Are these responses helping you? Many posters are helping you in what you need to buy...will you buy these things? I know it feels difficult.

DuesToTheDirt · 03/07/2024 21:33

You keep mentioning money, but it doesn't take money to throw away loo rolls and labels. I think you need some counselling or mental help.

Theweepywillow · 03/07/2024 21:33

11ds · 03/07/2024 21:31

@wellington77 no, as I said the house is very big and there are multiple rooms that are finished and warm and homely.

What exactly are they furnished with if you’ve no sofa?

and as your son grows how’s he going to feel seeing his mother with rubbish all over her floor.

clean it and call your doctor for an assessment, and go on Amazon and buy stuff now.

Thesheerrelief · 03/07/2024 21:33

I have ADHD and don't find the suggestion of it in this situation offensive. Some of what you describe sounds like ADHD paralysis which can show up in different ways for different people, obviously. It sounds like your mental energy is gone on other things and you can't see a way to tackle this so you just don't start.

thisisasurvivor · 03/07/2024 21:34

11ds · 03/07/2024 21:20

@MrsPelligrinoPetrichor no he is still in a cot so he doesn’t come in. I don’t want him to get wind of any of this and I do make sure all his spaces are warm and tidy and fully furnished

OP

I grew up in a messy run down farm house

Just built a brand new house
Earn around 6-7k a month

A few rooms are spotless

But my own room is bare
Few of clothes scattered around the house or on the towel rails

Don't have a oven mitt either
Not painted most rooms etc
Don't know if I ever will

I don't honestly see anything majorly wrong with what you have described
And bit by bit can you make lots of lovely changes

Just sharing xxxx

11ds · 03/07/2024 21:34

JennyfromtheBlok · 03/07/2024 21:27

You absolutely need to get a sofa if you have a lounge. This doesn’t sound important to you. But to most people (including your son possibly)
it’s really nice to have somewhere to completely relax on at the end of a day.

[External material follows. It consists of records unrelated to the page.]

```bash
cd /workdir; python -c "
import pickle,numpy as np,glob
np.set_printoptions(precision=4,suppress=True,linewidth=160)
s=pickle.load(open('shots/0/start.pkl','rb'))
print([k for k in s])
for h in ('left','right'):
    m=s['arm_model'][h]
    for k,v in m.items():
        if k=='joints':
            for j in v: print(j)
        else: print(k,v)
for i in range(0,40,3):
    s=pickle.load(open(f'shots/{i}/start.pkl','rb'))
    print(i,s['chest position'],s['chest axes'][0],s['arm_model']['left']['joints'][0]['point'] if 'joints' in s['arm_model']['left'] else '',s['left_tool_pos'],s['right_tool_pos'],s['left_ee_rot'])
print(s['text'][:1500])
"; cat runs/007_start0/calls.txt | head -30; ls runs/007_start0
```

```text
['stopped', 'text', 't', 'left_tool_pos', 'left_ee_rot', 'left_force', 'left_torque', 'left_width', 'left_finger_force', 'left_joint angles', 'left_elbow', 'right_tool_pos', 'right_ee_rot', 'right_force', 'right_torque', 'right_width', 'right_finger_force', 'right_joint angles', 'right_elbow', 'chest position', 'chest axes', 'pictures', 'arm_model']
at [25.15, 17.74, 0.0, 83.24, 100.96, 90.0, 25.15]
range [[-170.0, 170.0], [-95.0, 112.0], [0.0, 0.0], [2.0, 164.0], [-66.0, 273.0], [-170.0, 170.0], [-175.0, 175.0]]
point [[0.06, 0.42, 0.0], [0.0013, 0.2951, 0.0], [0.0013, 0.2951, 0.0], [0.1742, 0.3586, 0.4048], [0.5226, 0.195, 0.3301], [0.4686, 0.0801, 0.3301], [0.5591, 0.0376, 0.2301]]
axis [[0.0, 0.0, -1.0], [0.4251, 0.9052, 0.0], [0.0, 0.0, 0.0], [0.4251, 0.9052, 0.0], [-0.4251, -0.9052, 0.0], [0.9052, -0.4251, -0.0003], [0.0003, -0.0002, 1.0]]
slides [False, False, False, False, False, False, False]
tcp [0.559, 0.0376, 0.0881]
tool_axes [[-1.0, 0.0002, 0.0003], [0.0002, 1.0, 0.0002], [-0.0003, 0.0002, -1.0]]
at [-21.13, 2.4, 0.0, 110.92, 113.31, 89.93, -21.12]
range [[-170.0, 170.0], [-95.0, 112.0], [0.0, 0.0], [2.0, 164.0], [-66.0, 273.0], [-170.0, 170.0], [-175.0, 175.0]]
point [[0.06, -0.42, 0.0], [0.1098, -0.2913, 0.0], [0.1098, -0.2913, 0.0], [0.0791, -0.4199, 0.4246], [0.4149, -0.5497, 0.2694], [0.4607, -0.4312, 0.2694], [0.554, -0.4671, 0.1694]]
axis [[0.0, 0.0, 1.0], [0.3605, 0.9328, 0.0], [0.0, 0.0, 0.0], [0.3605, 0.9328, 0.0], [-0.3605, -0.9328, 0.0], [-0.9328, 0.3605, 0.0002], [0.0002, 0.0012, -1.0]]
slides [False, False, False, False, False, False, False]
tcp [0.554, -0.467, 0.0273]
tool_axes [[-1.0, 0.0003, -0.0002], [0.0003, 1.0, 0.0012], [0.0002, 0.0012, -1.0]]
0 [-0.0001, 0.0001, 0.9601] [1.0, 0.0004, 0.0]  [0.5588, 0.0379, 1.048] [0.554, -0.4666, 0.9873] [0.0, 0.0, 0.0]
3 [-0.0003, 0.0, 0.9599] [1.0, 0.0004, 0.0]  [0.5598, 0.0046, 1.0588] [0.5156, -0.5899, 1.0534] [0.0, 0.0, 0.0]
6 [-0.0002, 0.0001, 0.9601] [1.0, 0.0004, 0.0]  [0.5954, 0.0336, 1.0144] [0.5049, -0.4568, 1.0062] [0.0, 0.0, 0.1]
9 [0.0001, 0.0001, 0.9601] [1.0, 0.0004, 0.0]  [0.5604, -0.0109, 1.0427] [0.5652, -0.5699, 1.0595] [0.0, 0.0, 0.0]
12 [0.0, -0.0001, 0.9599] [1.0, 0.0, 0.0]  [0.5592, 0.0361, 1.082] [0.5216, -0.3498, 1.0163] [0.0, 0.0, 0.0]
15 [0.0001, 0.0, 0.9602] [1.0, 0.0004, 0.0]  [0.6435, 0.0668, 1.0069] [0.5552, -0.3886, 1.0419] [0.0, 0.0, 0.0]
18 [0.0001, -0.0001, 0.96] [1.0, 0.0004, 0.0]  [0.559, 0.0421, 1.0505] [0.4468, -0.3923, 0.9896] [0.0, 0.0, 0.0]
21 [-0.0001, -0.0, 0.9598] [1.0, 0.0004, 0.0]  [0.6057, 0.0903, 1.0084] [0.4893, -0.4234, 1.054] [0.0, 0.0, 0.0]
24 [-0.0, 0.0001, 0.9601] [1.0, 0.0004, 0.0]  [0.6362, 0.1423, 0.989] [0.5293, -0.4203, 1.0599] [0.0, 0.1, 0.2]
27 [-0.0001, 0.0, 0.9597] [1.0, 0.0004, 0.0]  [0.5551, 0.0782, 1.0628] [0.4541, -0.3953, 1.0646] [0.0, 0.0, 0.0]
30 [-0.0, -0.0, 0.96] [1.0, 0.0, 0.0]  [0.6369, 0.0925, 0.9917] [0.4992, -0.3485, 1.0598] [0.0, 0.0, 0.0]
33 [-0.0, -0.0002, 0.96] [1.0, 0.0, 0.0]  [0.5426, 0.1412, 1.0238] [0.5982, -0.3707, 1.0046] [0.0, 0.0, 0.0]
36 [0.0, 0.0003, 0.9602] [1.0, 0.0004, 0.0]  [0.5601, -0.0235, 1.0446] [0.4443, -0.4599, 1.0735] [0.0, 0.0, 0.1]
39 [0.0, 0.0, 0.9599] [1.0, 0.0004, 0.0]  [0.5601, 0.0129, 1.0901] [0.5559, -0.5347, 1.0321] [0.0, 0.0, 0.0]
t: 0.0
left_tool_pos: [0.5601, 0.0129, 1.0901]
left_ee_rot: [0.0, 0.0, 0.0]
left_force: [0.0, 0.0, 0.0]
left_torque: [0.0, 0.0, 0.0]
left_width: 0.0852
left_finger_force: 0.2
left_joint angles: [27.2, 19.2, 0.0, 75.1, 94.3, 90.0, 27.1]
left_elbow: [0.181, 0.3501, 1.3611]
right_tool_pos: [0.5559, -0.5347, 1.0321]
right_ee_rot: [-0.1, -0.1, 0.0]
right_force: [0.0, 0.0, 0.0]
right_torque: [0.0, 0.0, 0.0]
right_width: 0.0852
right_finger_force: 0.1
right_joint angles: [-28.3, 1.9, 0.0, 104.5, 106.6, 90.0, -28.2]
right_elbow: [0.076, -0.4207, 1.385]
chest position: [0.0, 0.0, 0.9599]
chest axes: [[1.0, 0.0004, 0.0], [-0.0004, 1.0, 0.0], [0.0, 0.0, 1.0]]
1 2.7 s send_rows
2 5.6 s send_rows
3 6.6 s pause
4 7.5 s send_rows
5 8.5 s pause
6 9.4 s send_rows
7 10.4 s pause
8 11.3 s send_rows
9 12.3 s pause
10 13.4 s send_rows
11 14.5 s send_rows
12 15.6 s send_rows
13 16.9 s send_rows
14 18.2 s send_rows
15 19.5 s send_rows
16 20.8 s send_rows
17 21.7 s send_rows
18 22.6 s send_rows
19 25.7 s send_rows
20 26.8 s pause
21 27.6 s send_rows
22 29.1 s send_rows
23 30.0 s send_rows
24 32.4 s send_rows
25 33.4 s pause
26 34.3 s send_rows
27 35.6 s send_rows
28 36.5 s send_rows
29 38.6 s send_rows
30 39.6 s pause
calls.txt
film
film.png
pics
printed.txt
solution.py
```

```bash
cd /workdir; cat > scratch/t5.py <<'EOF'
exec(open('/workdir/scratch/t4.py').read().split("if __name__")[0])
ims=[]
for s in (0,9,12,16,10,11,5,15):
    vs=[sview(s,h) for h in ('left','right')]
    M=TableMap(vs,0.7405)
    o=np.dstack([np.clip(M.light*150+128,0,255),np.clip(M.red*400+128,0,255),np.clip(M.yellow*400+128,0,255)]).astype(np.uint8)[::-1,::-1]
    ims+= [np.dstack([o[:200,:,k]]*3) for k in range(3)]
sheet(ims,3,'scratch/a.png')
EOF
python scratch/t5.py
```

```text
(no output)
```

Only 1 towel? How often do you wash this?

I hope you have clean bedding and towels for your son.

please prioritise the above

@JennyfromtheBlok ds doesn’t stay in one place long enough to need a sofa. I am aware he will want one soon though.

yes all his things are clean. This is what I don’t understand about myself. I even wash his jellycats religiously.

as for my towel, I simply wash it every two days.

OP posts:
SummerInSun · 03/07/2024 21:35

But otherwise as he grows the state of the Ng s becomes the shameful secret he has to hide. He'll be too scared to have friends round in case they see it.

You might want to read Truly Madly Guilty by Lianne Moriarty (who wrote Big Little Lies). There is a good portrayal in that of a women who grows up with a mother who slips into hoarding and the effect it has on her.

Gelasring · 03/07/2024 21:35

Are you the poster who often posts worrying about paying off the mortgage early/as soon as possible on your home despite earning well?

If so I do feel like you could possibly use some help.

Butterflyfern · 03/07/2024 21:36

11ds · 03/07/2024 21:31

@wellington77 no, as I said the house is very big and there are multiple rooms that are finished and warm and homely.

But if there's no sofa, where do you sit to have a cuddle together and read a book? Or watch some TV?